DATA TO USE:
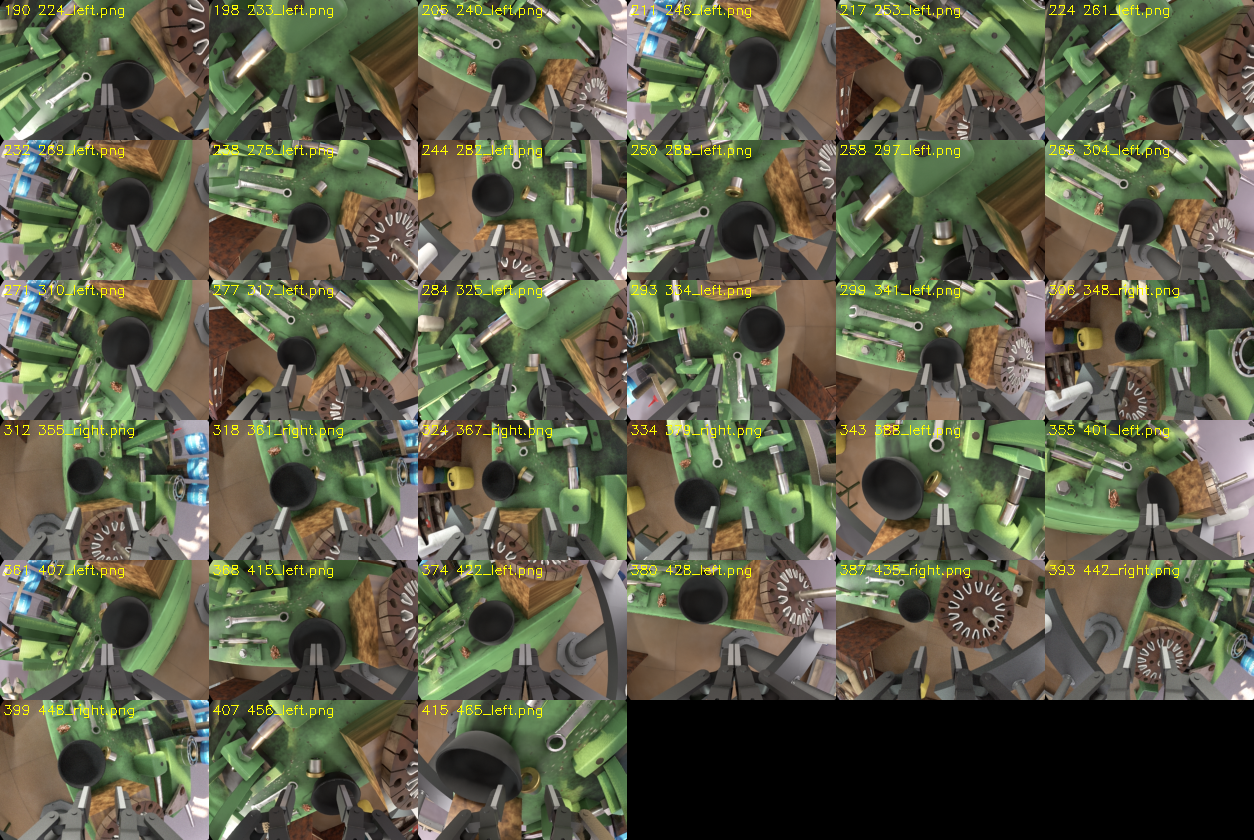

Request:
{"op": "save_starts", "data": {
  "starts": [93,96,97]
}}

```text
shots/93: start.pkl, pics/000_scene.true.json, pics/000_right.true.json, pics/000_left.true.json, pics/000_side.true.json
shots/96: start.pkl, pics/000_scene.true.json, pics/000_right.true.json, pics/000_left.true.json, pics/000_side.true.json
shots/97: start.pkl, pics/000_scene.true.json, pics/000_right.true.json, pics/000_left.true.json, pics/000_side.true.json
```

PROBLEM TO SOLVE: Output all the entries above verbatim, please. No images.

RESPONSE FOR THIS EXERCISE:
Request:
{"op": "save_starts", "data": {
  "starts": [93,96,97]
}}

```text
shots/93: start.pkl, pics/000_scene.true.json, pics/000_right.true.json, pics/000_left.true.json, pics/000_side.true.json
shots/96: start.pkl, pics/000_scene.true.json, pics/000_right.true.json, pics/000_left.true.json, pics/000_side.true.json
shots/97: start.pkl, pics/000_scene.true.json, pics/000_right.true.json, pics/000_left.true.json, pics/000_side.true.json
```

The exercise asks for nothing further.